Segundo dados apresentados pela Secretaria da Economia, o cenário atual do setor agropecuário mudou significativamente. O aumento dos custos de produção, a restrição de crédito, a queda no preço das commodities e os impactos climáticos recentes têm afetado a capacidade financeira dos produtores rurais. Entre os fatores apontados estão a alta no preço de fertilizantes, defensivos agrícolas e arrendamentos, além da redução da produtividade em algumas culturas. Dados citados no projeto indicam, por exemplo, uma queda de aproximadamente 4,8% na produtividade média da soja em Goiás.

Diante desse cenário, o governo estadual argumenta que a manutenção da contribuição ao Fundeinfra se tornou inviável. A proposta prevê que os dispositivos legais relacionados à cobrança tenham validade apenas até 31 de dezembro de 2025.

Continuidade das obras

Outro ponto tratado pelo projeto refere-se à continuidade das obras e contratos vinculados ao fundo.
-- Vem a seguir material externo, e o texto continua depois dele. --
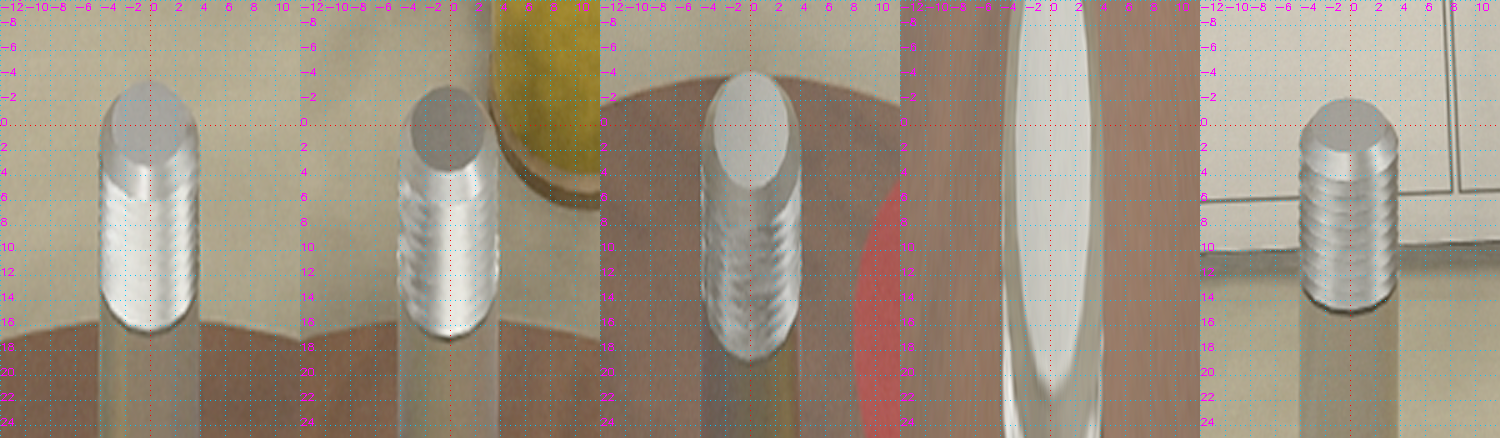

Com o encerramento da cobrança da contribuição, a Goinfra passará a assumir a titularidade, gestão, execução e fiscalização dos projetos e contratos relacionados ao Fundeinfra.

A medida tem como objetivo garantir que obras de infraestrutura, especialmente rodoviárias, não sejam interrompidas.

Dados apresentados na proposta indicam que o fundo arrecadou mais de R$ 3,1 bilhões entre 2023 e janeiro de 2026. Desse total, cerca de R$ 2,48 bilhões já foram formalizados em contratos destinados a obras de duplicação, pavimentação e restauração de rodovias, além da construção de pontes e viadutos em diversas regiões do estado.

Votação da “taxa do agro”

Durante a apreciação do projeto o colegiado também rejeitou o voto em separado apresentado pelos deputados Gustavo Sebba (PSDB), Clécio Alves, Major Araújo e Antônio Gomide. O texto foi aprovado em sua integralidade conforme orientação do líder do governo, Talles Barreto, com voto contra dos deputados Antônio Gomide, Eduardo Prado, Clécio Alves e Bia de Lima.

A emenda aditiva apresentada pelos parlamentares propunha a devolução aos contribuintes dos saldos financeiros vinculados ao Fundeinfra. A proposta acrescentava um novo artigo ao projeto e estabelecia que os valores remanescentes do fundo, apurados na data de vigência da nova lei, fossem restituídos aos contribuintes que realizaram recolhimentos da contribuição instituída pela Lei nº 21.671/2022.

De acordo com o texto da emenda, a devolução deveria ocorrer de forma proporcional aos valores efetivamente pagos por cada contribuinte ao fundo. O documento também previa que a apuração dos montantes seguisse critérios objetivos de proporcionalidade, levando em consideração os valores recolhidos individualmente por cada contribuinte.

A proposta estabelecia ainda que a devolução poderia ocorrer por meio de restituição direta ou por compensação com débitos tributários estaduais vincendos, conforme regulamentação específica a ser definida pelo Poder Executivo.

Outro ponto previsto na emenda determinava que o governo regulamentasse, no prazo de até 90 dias após a publicação da lei, o procedimento administrativo para habilitação dos contribuintes, apuração dos valores e efetivação da restituição.

Durante o debate, o deputado Amauri Ribeiro (UB) criticou a proposta de devolução e argumentou que a medida seria inconstitucional.

“Eu, como deputado da base, votei contra a taxa do agro quando ela foi apresentada lá atrás. Eu não gostei de pagar a taxa do agro, mas convenhamos: é o meu sonho que essa taxa seja extinta. Agora colocam uma emenda para fazer discurso político. A emenda é inconstitucional, a gente não pode devolver esse dinheiro”, afirmou.

Já o deputado Antônio Gomide (PT) criticou a forma como a cobrança foi criada e também a forma como está sendo retirada.

“O governo quis penalizar os produtores por questões políticas. E agora, novamente por questões políticas, está retirando essa taxa. Essa cobrança nunca deveria ter sido feita”, declarou o parlamentar.